Subscriber growth boosts Maxis second quarter earnings


  • Business
  • Thursday, 28 Aug 2003

By B.K. SIDHU

AMID intense competition in the local cellular market, Maxis Communications Bhd saw steady growth in new subscribers, which helped boost company earnings in the second quarter ended June 30.  

Maxis turned in a group net profit of RM229mil compared with RM192mil in the corresponding quarter last year, and revenue of RM1.01bil, up from RM919mil previously.  

For the first six months of 2003, revenue rose 21% to RM2.15bil, from RM1.7bil in the corresponding period last year, and net profit was up 5% to RM518mil, from RM494mil before. Earnings per share in the first half was 21.1 sen.  

Maxis chief executive officer Datuk Jamaludin Ibrahim said the company was happy with its financial results; these were within expectations, despite operating in an environment where competition was stiff.  

The results took into account the contribution from TimeCel, now known as Malaysian Mobile Services Sdn Bhd. The contribution, though small at RM37.5mil, was still within expectations. Maxis bought TimeCel last year for RM1.47bil.  

Jamaludin said, for Maxis, the underlying fundamentals remained strong, and on a standalone basis (without TimeCel) it recorded a 19% increase in revenue.  

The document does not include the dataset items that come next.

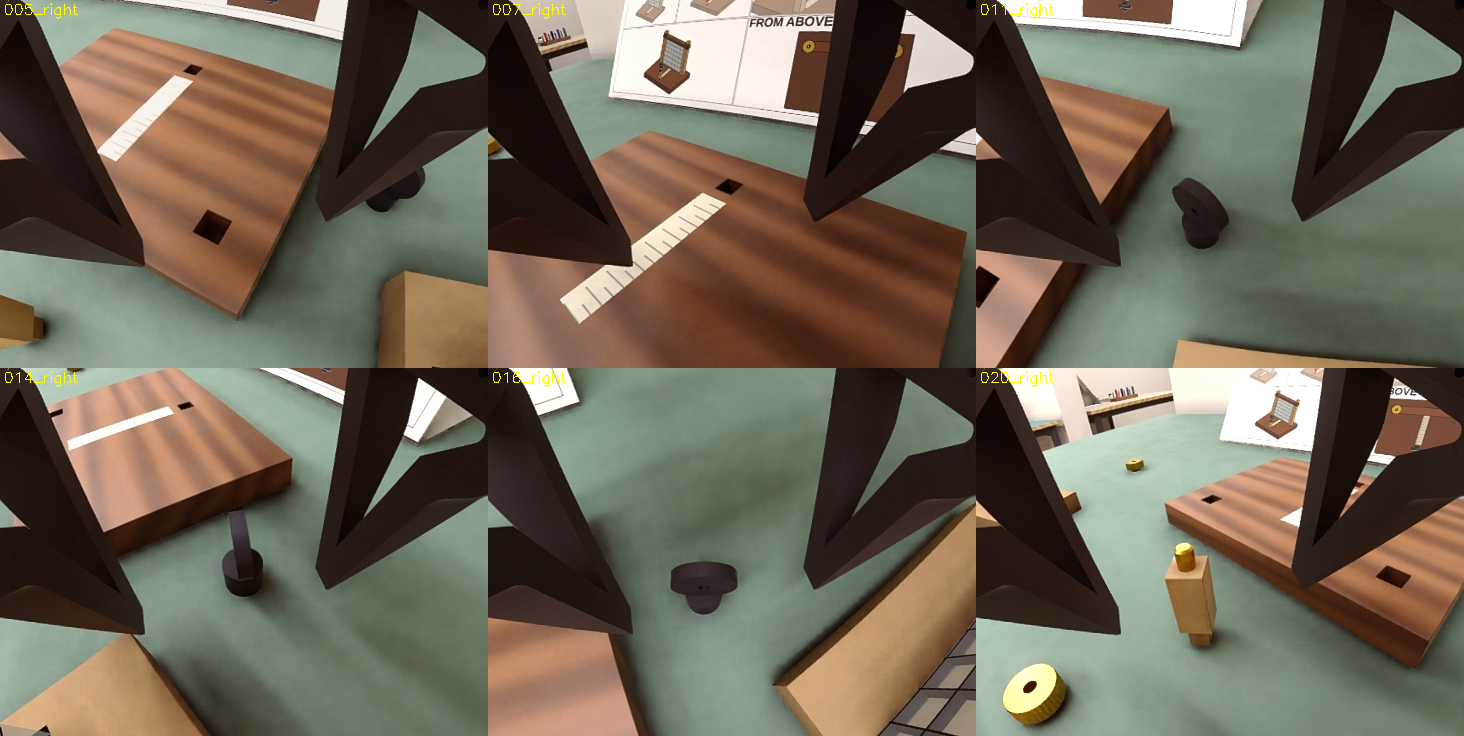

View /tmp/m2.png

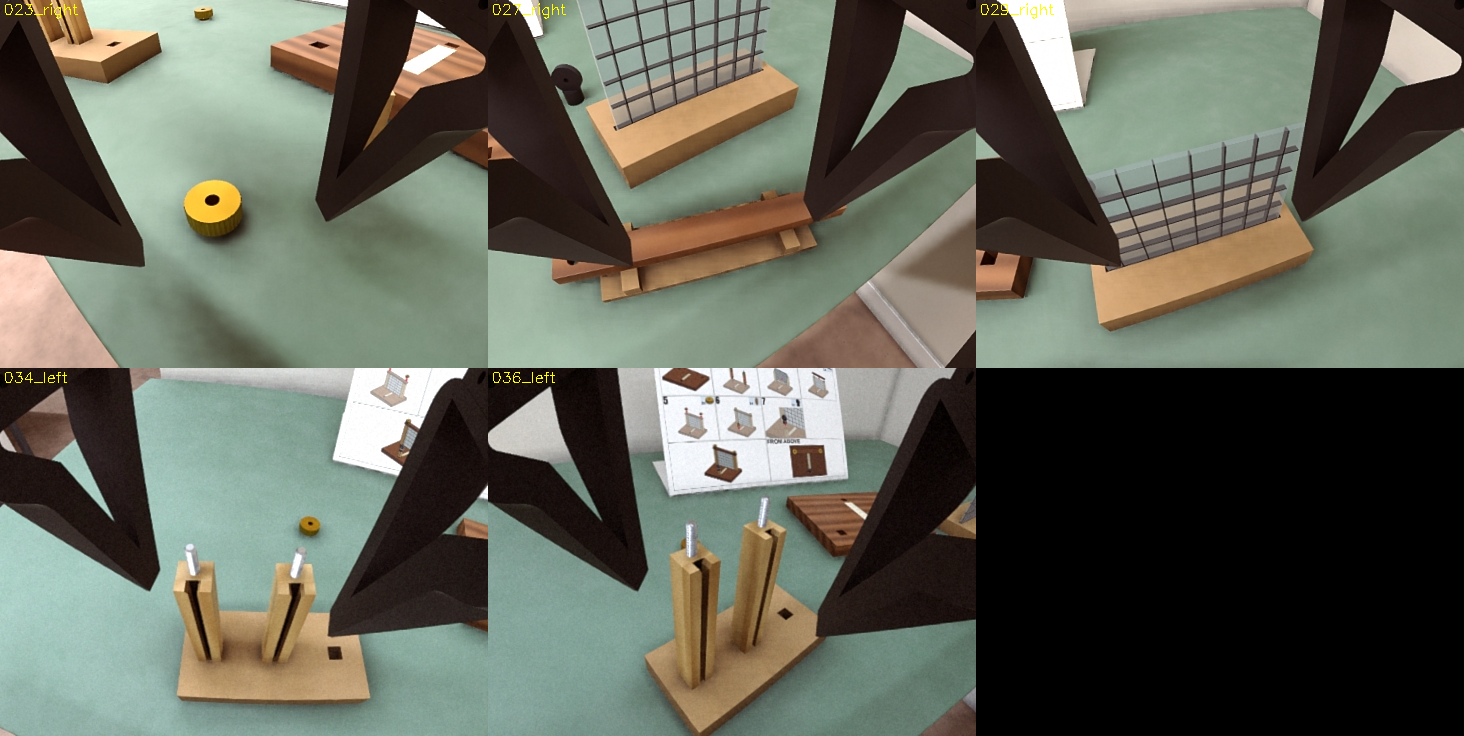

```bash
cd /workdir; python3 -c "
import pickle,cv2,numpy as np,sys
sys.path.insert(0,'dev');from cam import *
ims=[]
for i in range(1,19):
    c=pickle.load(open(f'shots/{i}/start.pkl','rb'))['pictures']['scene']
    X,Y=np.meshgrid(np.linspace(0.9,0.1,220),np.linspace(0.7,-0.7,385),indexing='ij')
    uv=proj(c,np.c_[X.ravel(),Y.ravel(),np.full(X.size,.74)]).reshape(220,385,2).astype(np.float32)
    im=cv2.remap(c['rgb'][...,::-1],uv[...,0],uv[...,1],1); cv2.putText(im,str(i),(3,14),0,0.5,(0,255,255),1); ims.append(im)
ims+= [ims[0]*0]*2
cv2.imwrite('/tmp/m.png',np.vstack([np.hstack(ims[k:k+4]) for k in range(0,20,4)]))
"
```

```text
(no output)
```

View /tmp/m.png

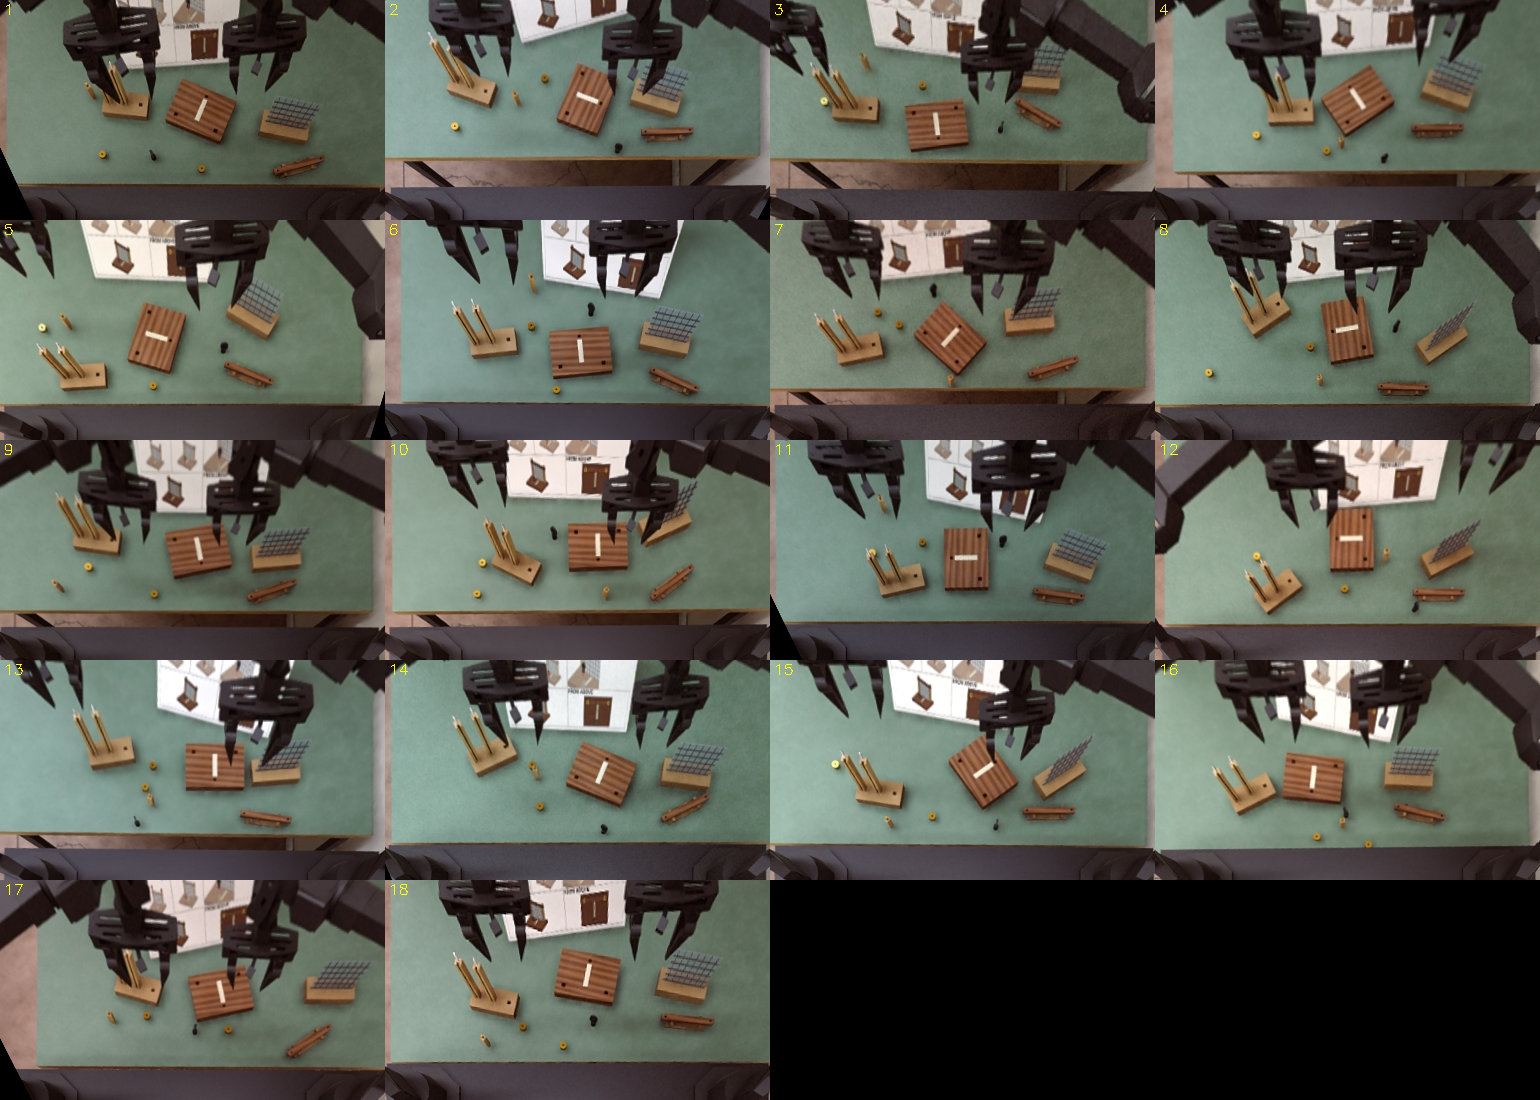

Maxis saw 202,000 new additions to its base of 3.25 million subscribers as at end-March, bringing its total to 3.4 million. And with the inclusion of 419,000 TimeCel subscribers, Maxis' subscriber base swelled to 3.88 million as at end-June.  

However, this was lower than what Telekom Malaysia Bhd subsidiary Celcom (M) Bhd announced on Tuesday. Celcom said, with the inclusion of TMTouch's subscriber base, it had 4.055 million subscribers as at end-June. Celcom is merging with TMTouch.  

This clearly shows that Celcom has retaken the lead position in terms of subscriber numbers, something it once controlled for several years. DiGi Telecommunications Sdn Bhd was in third place with 1.9 million subscribers as at end-June. Industry-wide there were 9.83 million cellular subscribers as at end-June.  

Maxis also saw steady growth in postpaid average revenue per user (arpu) to RM167, against RM162 previously. Prepaid arpu, however, fell to RM64 from RM67 previously. In comparision, Celcom's arpu is RM100 for postpaid and RM55 for prepaid.  

Maxis' mobile data revenue rose 135% to RM226mil for the first half from RM96mil in the year-ago period, primarily due to a 99% increase in the volume of billable SMS messages from 569 million to 1.13 billion.  

On the integration of TimeCel, Jamaludin said it was progressing well, and TimeCel's direct and indirect expenses had been reduced by 30% to a run rate of RM23mil per month in June, from RM33mil in April.  

“We are confident that the rest of the integration plan will proceed as planned, both in terms of timeframe and cost,’’ Jamaludin said.  

The goodwill for the TimeCel purchase totalling RM1.282bil would be amortised over 10 years at RM128mil every year.  

The reasons why Maxis bought TimeCel are obvious. It was spectrum that Maxis was after. Combined with TimeCel's, Maxis has 35 Mhz of bandwidth, which is useful with the mobile data business growing.  

Bandwidth has become is a rare commodity in Malaysia.  

The savings from the TimeCel purchase in terms of capital expenditure is only RM271mil over the three years to 2005, and that reduces Maxis' original capex forecast of RM3bil to RM2.72bil.  

But there are other savings, one of which is the additional capacity that came with the purchase of TimeCel.  

Building this capacity could cost the company RM700mil upwards.  

The group's cash reserves fell to RM543mil, from RM2.09bil as at end-March, following the payment for the TimeCel purchase.